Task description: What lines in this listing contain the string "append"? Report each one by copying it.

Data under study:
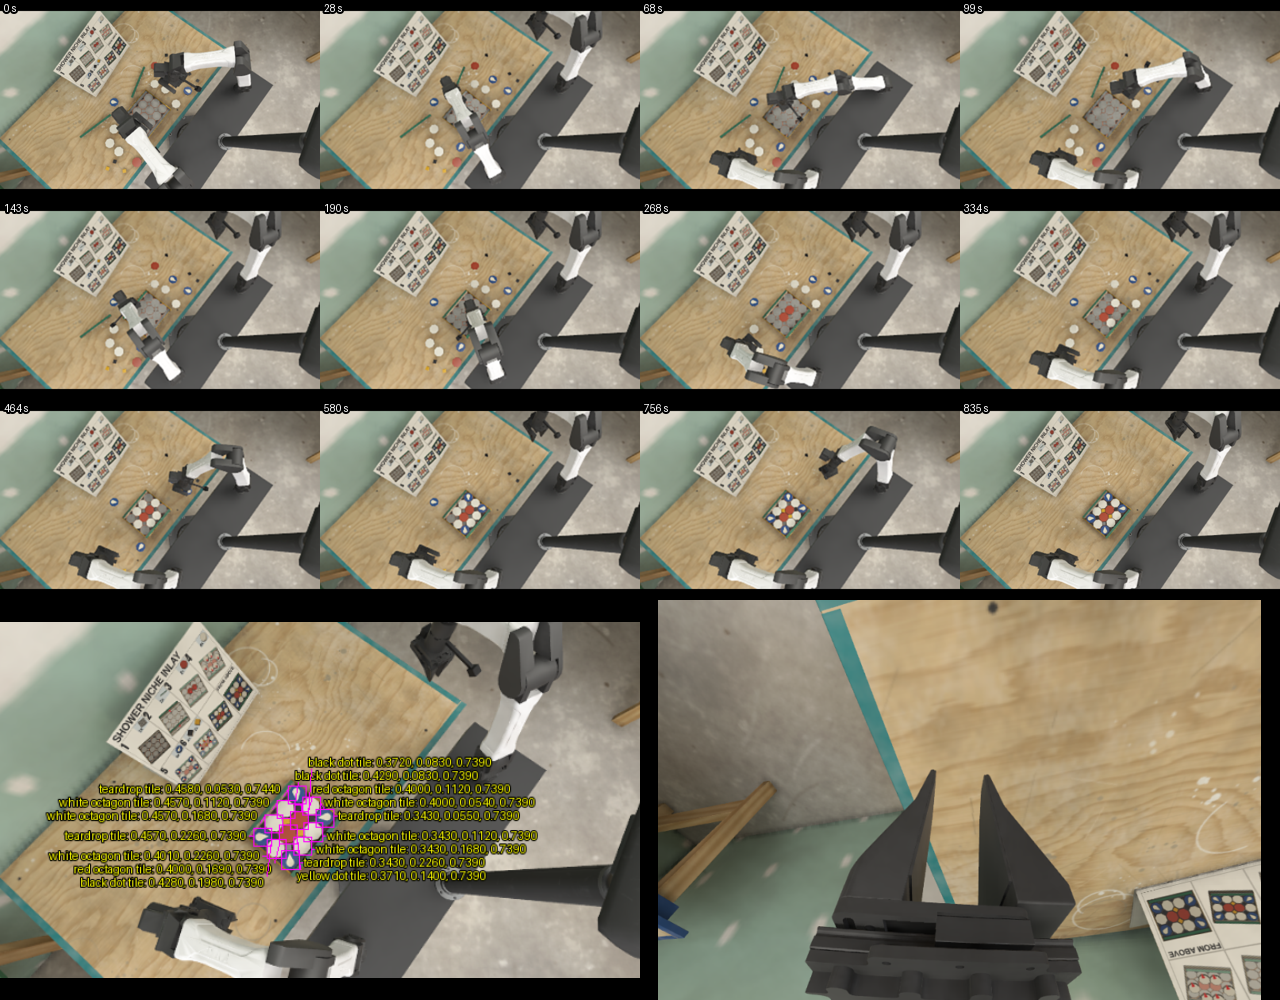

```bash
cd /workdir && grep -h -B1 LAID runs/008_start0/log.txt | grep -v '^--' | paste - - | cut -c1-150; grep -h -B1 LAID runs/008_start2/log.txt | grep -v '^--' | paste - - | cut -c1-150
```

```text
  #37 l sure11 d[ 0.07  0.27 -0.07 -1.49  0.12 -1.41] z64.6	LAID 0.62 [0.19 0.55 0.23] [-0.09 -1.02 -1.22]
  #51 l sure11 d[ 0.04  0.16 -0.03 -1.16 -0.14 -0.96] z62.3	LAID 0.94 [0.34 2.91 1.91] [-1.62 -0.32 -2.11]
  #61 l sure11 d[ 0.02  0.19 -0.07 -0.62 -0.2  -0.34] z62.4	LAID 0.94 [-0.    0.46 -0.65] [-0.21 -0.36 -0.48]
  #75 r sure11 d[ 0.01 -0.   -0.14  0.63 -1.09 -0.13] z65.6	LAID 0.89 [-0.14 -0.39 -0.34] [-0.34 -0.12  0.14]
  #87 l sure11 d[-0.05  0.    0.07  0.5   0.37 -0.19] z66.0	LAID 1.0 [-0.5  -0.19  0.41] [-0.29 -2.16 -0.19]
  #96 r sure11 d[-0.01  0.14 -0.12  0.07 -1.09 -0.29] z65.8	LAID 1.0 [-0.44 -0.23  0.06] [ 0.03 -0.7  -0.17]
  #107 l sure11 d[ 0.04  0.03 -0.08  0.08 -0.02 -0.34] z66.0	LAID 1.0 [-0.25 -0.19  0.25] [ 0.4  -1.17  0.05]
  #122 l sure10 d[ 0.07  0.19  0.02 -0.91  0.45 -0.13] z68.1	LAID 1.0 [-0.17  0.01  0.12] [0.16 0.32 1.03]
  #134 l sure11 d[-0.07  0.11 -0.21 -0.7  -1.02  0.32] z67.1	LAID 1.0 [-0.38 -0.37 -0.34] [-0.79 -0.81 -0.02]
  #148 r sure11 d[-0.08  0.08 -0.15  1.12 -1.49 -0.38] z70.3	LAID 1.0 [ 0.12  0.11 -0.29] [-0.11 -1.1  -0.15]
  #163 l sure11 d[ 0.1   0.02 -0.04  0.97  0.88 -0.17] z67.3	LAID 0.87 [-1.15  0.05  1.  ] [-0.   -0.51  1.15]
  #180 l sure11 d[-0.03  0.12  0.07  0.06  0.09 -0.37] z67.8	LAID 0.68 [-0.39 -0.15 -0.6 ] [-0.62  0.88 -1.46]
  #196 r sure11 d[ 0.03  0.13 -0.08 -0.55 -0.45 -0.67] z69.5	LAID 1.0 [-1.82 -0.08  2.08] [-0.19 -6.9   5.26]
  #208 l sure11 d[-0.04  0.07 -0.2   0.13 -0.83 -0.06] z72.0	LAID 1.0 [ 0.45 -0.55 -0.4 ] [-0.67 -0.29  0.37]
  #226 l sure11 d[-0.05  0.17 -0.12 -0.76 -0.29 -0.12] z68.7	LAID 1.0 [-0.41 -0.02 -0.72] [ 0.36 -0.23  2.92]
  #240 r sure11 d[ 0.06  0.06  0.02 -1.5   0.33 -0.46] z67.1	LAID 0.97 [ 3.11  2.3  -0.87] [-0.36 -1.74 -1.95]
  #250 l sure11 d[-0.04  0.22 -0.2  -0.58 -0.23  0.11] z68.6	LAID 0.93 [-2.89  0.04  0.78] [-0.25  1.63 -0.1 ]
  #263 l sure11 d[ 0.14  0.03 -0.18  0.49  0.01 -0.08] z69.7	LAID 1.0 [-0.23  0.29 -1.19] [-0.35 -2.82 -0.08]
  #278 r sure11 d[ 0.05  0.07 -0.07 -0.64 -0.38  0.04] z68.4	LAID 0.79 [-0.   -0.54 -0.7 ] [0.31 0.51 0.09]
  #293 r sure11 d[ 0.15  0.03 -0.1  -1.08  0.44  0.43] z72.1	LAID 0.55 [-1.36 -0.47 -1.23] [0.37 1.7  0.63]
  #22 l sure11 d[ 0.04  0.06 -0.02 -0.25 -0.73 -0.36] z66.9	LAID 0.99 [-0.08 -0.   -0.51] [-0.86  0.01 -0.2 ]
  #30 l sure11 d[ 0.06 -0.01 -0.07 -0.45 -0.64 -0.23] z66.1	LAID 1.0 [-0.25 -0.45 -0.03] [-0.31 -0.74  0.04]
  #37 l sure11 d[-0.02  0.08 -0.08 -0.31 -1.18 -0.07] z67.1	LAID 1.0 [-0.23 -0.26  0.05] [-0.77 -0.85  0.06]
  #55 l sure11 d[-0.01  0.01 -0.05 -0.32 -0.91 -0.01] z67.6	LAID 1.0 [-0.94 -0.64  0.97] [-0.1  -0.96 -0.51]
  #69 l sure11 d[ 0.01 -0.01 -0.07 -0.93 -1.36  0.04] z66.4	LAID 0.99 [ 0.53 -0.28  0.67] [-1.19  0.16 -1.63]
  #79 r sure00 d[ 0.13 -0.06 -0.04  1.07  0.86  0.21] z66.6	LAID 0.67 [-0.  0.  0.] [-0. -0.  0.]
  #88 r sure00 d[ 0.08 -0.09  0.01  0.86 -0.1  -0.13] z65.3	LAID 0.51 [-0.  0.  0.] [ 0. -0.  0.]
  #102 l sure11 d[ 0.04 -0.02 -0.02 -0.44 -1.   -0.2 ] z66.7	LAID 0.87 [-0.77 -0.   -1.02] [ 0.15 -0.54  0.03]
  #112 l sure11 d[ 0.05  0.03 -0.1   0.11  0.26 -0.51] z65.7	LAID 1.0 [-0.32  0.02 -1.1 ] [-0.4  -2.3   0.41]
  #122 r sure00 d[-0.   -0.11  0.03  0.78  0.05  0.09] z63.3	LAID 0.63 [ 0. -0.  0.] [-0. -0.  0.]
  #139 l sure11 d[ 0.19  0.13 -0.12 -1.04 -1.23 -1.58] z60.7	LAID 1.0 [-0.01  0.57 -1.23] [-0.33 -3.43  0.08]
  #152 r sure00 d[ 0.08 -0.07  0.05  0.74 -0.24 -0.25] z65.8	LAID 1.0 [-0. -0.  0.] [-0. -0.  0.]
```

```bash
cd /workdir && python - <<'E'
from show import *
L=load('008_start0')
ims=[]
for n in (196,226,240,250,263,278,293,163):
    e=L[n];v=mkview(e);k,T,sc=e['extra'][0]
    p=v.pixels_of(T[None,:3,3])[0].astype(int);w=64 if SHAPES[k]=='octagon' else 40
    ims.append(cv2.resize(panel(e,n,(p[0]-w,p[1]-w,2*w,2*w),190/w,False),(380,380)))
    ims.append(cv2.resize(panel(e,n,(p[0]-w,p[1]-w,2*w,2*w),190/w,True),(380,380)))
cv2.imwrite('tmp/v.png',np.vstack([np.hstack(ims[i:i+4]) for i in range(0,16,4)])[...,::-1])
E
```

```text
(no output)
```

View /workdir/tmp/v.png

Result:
    ims.append(cv2.resize(panel(e,n,(p[0]-w,p[1]-w,2*w,2*w),190/w,False),(380,380)))
    ims.append(cv2.resize(panel(e,n,(p[0]-w,p[1]-w,2*w,2*w),190/w,True),(380,380)))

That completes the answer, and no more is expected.